Нырнул в зелёную Партизанскую с частными домами. Чтобы пройти, как говорил Агеев, мимо кубанских невест и бродячих животных. Бывшие мухоловы и светозары валялись почти возле каждого забора. Осторожно обходил их, а некоторых сдвигал ногой. Кошки сами брызгали в стороны. Рай в этом городке для бродячих собак и кошек. Индия. Никто их не тревожит, не отлавливает, не кастрирует. Светозары с мухобоями бродят везде. Возле продуктовых магазинов, на рынках, на оптовке. Валяются на солнечном крыльце самой городской администрации. Иногда пробегут по площади духовым оркестром за какой-нибудь сучкой. И снова в одиночку лежат. Или, как нищие, играют на балалайках.
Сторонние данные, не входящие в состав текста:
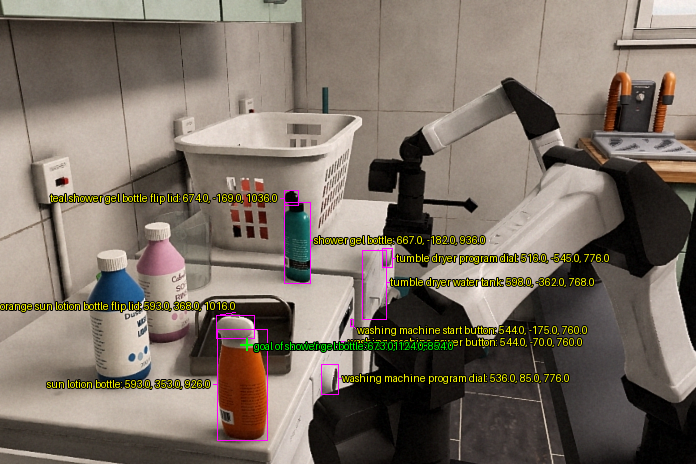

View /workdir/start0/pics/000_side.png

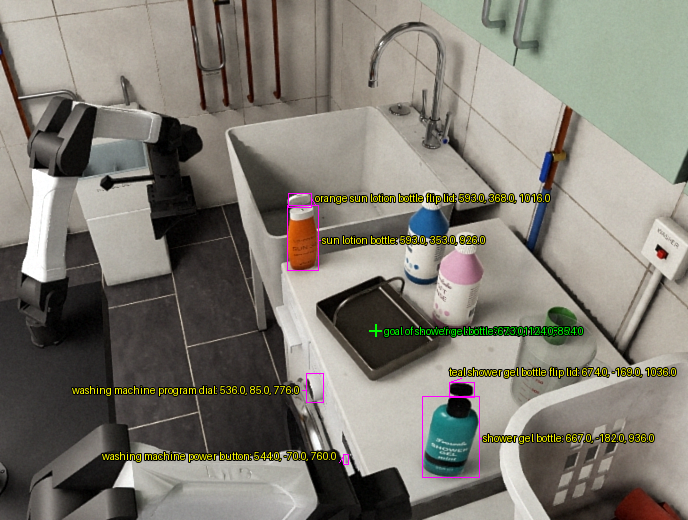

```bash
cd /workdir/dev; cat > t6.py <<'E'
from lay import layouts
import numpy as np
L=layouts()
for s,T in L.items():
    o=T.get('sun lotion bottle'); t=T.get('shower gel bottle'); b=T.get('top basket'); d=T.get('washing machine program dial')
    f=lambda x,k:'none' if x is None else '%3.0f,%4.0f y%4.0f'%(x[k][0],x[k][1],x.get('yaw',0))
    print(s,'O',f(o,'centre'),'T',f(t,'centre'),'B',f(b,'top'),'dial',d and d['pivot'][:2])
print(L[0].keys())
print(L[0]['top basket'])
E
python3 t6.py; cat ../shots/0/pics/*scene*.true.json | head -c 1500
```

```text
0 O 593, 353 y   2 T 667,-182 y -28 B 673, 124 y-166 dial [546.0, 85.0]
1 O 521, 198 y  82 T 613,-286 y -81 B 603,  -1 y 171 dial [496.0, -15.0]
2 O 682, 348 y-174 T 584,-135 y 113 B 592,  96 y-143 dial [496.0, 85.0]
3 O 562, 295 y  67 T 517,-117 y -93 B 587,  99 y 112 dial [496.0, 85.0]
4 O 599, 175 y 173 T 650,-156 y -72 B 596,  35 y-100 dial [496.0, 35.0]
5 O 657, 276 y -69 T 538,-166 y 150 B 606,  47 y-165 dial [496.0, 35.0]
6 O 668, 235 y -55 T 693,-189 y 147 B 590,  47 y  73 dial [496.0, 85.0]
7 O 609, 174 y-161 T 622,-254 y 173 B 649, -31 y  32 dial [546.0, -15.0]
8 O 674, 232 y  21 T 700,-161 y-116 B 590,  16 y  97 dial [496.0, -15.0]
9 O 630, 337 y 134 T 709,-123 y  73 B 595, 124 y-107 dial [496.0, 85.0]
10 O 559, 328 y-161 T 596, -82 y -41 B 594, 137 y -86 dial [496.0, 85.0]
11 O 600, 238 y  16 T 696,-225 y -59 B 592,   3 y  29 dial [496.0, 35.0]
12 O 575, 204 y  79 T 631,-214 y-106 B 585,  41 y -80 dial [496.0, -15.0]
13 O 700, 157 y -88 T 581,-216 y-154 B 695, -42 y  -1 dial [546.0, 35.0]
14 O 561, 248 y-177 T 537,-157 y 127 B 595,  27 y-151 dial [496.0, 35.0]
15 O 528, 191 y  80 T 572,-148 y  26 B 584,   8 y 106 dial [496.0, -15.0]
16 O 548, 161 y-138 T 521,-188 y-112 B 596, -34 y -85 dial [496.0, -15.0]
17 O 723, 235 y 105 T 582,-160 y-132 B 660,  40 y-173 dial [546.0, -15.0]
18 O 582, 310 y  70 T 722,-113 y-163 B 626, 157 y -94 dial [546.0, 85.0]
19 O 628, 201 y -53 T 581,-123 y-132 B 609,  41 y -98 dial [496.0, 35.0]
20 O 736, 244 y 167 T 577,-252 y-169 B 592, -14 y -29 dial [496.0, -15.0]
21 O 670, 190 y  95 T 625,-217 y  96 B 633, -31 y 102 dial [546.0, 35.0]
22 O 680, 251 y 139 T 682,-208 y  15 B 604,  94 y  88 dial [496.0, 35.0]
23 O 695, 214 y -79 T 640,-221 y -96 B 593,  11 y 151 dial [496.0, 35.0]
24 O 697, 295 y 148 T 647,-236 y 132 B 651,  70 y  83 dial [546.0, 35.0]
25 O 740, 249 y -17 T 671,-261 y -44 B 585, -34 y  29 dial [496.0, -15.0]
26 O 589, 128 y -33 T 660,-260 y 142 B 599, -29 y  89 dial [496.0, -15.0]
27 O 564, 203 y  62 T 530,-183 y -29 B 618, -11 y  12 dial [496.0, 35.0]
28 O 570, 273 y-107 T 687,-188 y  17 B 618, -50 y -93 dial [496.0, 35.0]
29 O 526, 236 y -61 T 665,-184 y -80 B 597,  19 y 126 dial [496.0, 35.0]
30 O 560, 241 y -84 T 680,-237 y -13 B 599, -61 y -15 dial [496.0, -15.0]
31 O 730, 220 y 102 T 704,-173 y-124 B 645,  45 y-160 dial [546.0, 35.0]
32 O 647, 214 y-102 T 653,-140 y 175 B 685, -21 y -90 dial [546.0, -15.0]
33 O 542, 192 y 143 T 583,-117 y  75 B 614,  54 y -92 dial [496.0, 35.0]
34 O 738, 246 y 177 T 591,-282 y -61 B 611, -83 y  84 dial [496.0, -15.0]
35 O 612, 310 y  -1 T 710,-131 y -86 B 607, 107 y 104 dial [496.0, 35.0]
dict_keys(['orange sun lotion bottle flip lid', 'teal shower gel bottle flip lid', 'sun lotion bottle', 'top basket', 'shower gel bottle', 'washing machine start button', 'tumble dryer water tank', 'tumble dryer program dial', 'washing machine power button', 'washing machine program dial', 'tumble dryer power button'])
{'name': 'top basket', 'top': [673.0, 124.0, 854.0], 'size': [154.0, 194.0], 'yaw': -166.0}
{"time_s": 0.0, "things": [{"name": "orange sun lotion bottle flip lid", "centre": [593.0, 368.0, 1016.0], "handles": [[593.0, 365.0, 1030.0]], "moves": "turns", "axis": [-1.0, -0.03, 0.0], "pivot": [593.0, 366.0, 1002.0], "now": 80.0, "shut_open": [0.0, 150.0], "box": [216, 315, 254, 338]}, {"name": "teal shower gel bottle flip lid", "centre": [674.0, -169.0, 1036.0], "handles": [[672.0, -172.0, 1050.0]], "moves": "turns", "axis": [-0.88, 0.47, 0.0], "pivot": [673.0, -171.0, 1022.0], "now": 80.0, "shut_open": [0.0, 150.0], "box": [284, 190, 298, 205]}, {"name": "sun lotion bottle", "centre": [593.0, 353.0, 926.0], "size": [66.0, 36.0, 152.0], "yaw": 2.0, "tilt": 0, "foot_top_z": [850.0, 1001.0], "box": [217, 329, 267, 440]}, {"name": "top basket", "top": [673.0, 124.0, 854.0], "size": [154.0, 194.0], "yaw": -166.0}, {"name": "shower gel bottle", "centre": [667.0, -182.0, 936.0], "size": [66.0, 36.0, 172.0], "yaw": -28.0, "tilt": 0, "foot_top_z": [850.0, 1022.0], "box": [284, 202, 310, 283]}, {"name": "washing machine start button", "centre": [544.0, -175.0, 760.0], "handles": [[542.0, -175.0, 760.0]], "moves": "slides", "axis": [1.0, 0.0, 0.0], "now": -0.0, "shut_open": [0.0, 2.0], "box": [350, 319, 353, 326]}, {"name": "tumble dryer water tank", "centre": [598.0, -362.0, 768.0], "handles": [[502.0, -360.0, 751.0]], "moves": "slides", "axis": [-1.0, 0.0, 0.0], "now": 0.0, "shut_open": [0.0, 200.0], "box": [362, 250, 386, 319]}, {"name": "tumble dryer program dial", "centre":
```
Агеев всегда разглагольствовал, строил предположения, почему люди бросают своих питомцев. После всех умилительных картинок с ними в интернете и телевизоре. Что это – бессердечность? Или забывчивость, смурь? Табашников просто собирал свои объедки, и когда шёл в магазин или на оптовку, вываливал их из мешка на землю какому-нибудь тихому псу. Вот и сегодня выложил очередному полкану, охраняющему чужой забор, большую серую кость от бедра индейки. Тот с достоинством закусил её. Словно не знал, что с ней дальше делать. Куда отнести. Где запрятать. Чтобы продолжить сторожить чужой забор.
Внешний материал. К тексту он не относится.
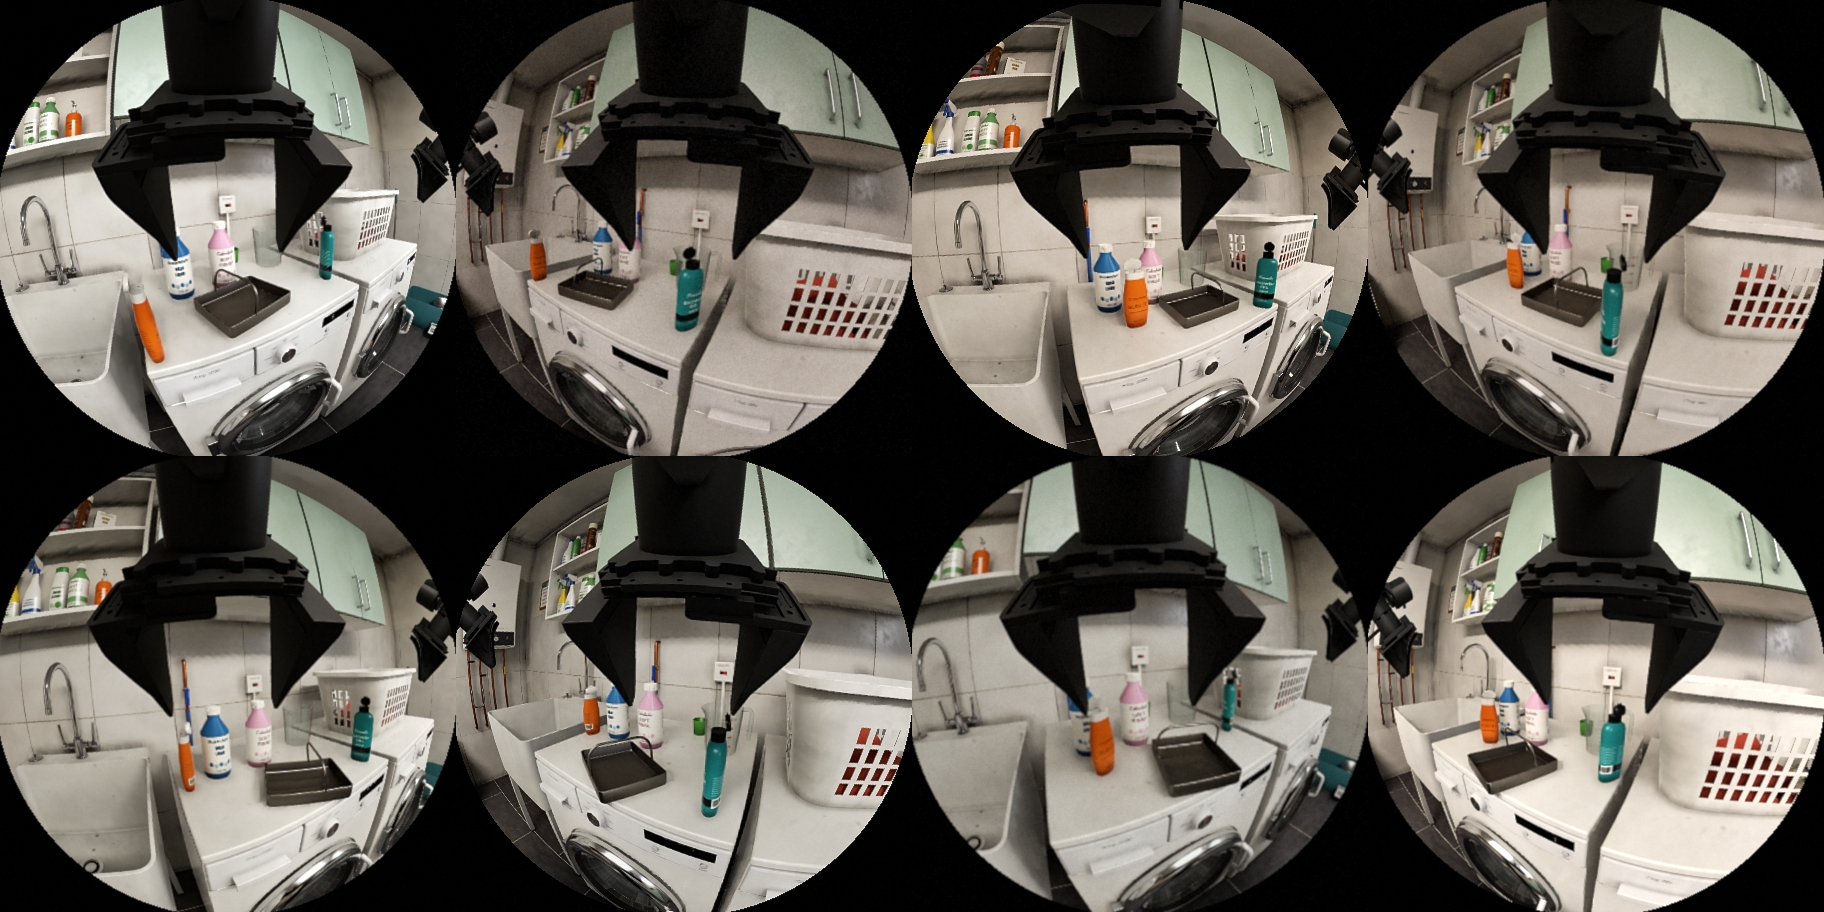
Впереди спиной к закрытым воротам стояла сдобная казачка лет пятидесяти. Которая хорошо бы подошла для огорода Табашникова. Возле неё мухобоями и не пахло. Но Табашников ошибся. Из подворотни, будто прямо из-под расставленных ног кубанки (будто прямо из чресл её!) начал зло вылаивать охрипший пёс. Домашний Светозар. Это уже не шутки.

– Во! – подмигнул кубанке Табашников, проходя. – С ангиной, хрипит, а лает. Молодец! Охраняет вас.

Кубанка зло смутилась. Как будто ей задрали подол. Приказала за спину: «Заткнись!» Светозар за забором не понял, сразу прибавил. А потом вообще зашёлся. До сипа в сахарной глотке.

Табашников посмеивался. Сегодня Светозар домашний из-под подола кубанки не достал.

Во дворе шестиэтажного длинного дома быстро шёл к последнему подъезду. К подъезду Агеевых. И вдруг замедлил шаги. Остановился.

На двух баках с мусором, на двух одинаковых листовках на них – крупными буквами было написано:

Внимание! Все на митинг против пенсионной реформы! Скажем зарвавшимся властям своё твёрдое нет!!!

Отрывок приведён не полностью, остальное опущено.